The argument that the President of the Republic holds plenary executive power was “emphatically rejected” by a seven-judge Bench of the Supreme Court in its judgment on the illegal dissolution of Parliament in November 2018, said Counsel for the Third Respondent Home Affairs Minister Wajira Abeywardena President’s Counsel Chanaka De Silva, as hearings on the high-stakes case challenging the validity of SLPP presidential hopeful Gotabaya Rajapaksa’s citizenship commenced for a second day yesterday.
President’s Counsel Chanaka De Silva said the decision of the seven-judge Bench of the Supreme Court was binding in relation to this argument, which was raised by the Attorney General appearing on behalf of the Controller General for Immigration and the Registrar of Persons on 2 October, to claim that President Mahinda Rajapaksa was within his lawful rights to sign Gotabaya Rajapaksa’s dual citizenship certificate on 21 November 2005.
“The President himself is a creature of the Constitution. He does not rule the realm by divine right exercising plenary powers. His powers are certainly not a divine right,” De Silva PC argued, in a lengthy but lucid submission before the Court of Appeal last afternoon. The Supreme Court had ruled in 2018 that plenary power was akin to “royal prerogative power”, enjoyed by monarchs, he added.
Starting where the Attorney General had ended his submissions on 2 October, De Silva PC said it was important to find out whether the powers of the President were of a plenary nature or not.
“Plenary” was defined as “full, entire, complete, absolute and unqualified”, De Silva PC explained.
Reading from the preamble to the 1978 Constitution, De Silva argued that framers of the Constitution had set out to achieve the goal of a «democratic» socialist republic. «They were certainly not proceeding to set up autocracy, where all powers are reposed in and exercised through one central authority,” he said.
The Counsel for Minister Abeywardena added that the powers vested in the President through Articles 3 and 4 of the Constitution were expounded in the rest of the provisions about how those powers are to be exercised.
In great detail, De Silva PC explained that the 1978 Constitution, which included the 17th Amendment, included four chapters that deal with the President, the Constitutional Council, the Cabinet of Ministers and the Public Service.
«All these form part of the Executive. That is the structure of the executive. All these arms derive their power from the Constitution. Not from the President. The source of their power is the Constitution,» he argued, in response to SDSG Pulle’s argument that all executive power was reposed in the President.
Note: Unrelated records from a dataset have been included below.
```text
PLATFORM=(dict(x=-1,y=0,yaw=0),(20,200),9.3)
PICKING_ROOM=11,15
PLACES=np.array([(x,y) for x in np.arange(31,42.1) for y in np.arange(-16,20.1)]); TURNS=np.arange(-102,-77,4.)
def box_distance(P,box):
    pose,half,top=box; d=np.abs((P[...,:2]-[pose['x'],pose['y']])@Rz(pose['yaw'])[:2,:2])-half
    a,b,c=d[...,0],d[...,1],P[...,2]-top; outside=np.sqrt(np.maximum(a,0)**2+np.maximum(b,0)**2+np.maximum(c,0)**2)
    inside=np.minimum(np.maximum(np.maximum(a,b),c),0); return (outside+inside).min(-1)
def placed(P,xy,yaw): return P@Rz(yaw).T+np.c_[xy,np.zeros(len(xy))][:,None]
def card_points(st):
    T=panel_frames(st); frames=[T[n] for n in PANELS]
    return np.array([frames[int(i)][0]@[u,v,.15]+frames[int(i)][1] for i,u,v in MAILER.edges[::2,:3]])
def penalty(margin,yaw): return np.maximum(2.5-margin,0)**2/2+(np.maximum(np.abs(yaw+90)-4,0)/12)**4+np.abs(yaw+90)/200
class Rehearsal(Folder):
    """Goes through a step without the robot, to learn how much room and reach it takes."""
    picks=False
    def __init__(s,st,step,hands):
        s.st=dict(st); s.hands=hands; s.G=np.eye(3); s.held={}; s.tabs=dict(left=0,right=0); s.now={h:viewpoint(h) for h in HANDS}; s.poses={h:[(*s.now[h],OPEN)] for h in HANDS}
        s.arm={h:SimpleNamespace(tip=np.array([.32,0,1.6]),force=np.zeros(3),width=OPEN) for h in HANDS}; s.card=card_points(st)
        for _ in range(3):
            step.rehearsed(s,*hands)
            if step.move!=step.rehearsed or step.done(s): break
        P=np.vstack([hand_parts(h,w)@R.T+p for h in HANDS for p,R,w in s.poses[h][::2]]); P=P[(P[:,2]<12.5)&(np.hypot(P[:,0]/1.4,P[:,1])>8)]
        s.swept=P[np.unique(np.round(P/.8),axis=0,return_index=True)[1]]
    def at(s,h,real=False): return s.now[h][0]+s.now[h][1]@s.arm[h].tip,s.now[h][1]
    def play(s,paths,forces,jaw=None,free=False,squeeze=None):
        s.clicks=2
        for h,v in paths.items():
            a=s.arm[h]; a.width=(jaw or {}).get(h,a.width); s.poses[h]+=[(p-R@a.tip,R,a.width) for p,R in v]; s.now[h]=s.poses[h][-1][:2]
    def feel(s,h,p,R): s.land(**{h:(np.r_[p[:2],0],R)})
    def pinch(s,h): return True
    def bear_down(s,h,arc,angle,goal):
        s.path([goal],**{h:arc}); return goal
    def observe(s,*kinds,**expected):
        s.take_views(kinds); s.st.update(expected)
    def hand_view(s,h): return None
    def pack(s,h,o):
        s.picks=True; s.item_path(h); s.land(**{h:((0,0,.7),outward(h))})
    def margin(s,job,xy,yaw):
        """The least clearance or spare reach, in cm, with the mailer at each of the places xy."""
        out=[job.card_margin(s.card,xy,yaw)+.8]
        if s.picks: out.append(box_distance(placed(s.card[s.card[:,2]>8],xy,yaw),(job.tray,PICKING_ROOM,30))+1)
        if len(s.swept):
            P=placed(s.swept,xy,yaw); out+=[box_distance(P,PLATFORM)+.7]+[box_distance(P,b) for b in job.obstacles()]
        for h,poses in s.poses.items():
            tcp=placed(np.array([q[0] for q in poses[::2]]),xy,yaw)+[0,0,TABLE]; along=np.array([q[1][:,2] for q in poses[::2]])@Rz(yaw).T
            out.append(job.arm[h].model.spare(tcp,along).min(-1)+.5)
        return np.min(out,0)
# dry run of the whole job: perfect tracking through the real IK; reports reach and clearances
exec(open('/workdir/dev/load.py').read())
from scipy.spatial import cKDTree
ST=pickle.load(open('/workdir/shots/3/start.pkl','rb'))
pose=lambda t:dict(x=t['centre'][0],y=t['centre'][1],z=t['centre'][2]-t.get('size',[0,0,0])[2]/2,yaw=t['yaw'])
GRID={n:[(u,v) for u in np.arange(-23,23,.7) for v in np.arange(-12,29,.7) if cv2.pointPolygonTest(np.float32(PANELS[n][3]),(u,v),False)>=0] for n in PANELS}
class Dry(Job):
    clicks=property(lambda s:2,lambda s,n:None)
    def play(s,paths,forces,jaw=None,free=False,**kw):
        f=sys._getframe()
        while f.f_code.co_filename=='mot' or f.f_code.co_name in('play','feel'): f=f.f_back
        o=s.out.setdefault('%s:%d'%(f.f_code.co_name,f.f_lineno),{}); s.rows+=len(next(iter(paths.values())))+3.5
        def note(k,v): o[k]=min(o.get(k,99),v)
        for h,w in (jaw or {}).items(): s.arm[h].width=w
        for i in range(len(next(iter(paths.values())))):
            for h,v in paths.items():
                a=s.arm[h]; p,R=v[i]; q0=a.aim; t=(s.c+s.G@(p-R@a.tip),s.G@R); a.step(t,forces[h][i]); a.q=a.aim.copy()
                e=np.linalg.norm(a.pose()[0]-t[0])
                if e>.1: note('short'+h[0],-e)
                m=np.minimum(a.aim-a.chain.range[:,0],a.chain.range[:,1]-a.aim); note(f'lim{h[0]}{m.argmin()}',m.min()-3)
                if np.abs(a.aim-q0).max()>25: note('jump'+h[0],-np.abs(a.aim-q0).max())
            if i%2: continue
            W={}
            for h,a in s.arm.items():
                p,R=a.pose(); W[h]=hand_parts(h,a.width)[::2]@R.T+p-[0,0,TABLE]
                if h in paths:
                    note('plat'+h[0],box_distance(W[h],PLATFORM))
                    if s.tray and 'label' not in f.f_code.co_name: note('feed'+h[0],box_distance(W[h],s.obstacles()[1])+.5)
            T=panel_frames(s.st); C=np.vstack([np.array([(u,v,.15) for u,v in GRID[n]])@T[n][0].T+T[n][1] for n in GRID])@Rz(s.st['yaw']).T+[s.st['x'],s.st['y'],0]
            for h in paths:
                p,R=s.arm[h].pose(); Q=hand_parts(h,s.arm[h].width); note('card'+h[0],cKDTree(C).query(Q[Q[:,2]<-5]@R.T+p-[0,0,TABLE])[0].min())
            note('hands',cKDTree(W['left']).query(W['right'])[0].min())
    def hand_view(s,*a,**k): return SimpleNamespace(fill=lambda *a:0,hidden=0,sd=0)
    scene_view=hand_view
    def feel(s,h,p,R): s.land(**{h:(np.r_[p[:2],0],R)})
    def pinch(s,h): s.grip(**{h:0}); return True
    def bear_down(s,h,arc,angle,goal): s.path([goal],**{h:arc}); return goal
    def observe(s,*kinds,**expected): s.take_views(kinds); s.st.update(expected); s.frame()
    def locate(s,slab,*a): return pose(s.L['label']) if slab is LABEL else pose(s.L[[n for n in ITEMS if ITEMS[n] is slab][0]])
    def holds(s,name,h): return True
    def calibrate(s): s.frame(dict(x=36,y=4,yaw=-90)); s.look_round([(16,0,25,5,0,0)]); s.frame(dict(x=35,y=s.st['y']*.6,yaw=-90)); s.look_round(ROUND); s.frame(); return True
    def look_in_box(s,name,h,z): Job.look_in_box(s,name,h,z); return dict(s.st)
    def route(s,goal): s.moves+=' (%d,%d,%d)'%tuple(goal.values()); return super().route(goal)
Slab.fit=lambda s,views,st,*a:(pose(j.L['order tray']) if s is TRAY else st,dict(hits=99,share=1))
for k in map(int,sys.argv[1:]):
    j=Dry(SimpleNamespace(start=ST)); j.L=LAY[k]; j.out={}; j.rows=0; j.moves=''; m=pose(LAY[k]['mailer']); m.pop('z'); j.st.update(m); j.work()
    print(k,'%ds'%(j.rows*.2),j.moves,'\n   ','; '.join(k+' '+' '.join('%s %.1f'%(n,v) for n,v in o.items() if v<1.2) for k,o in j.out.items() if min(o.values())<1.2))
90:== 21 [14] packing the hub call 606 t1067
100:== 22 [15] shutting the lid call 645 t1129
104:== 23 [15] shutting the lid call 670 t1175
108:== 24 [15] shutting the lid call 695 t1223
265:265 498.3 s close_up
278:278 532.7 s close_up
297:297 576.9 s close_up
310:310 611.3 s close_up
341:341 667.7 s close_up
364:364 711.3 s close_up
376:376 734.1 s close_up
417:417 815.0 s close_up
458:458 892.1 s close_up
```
He explained that Article 4 was the beginning of the story, while the rest of the story was continued in other sections of the Constitution.
A seven-judge Bench of the Supreme Court determined the issue precisely in that manner, by ruling that there were two provisions in two separate sections of the Constitution – one granting the power and the other setting out how it should be exercised. “They must be read together,” De Silva PC told the Court.
Counsel De Silva also pointed out that Article 42 of the original 1978 Constitution makes the President responsible to Parliament for the due exercise of his powers, duties and functions. «So he is answerable. Is that consistent with the position that the President has plenary powers?»
In the context of the Petitioner’s argument that President Mahinda Rajapaksa could not have signed his brother’s dual citizenship certificate, because he was not the lawful Minister in charge of citizenship, since the Cabinet of Ministers had not yet been appointed, Counsel for Minister Abeywardena also argued that Article 43 of the Constitution mandates that the President shall appoint a Cabinet, and that the Cabinet shall be charged with the direction and control of the Government. “Cabinet is the body which is charged with direction and control of the Government, of which the President is the head,” De Silva PC explained. “So he is the head, but the control and direction of the Government is the charge of the whole.”
Counsel for the Home Affairs Minister, who deals with citizenship issues, said that the question before the Court of Appeal goes to the essence of eligibility to hold the highest office of the land, and will therefore have a significant and serious bearing on the franchise.
President’s Counsel Chanaka De Silva said that it was necessary for a person who puts himself forward to have the qualifications necessary to contest and hold office if elected. “This matter goes to the root of eligibility – citizenship,” De Silva PC emphasised. It was important not only to those who want to vote in the SLPP candidate’s favour, but also those who do not, he added.
Responding to a question by the Bench about whether Government grinds to a halt during the brief period of a Cabinet being dissolved and reconstituted, De Silva PC insisted that it does not, while certain matters that require the attention of a Minister or Ministry Secretary may have to wait a few days. “Heads of Department continue to function. The buses will still run. Even in the absence of a President, the country still functions. For three hours on 1 May 1993, there was no President. And yet, the police continued to work, and law and order was maintained,” he added.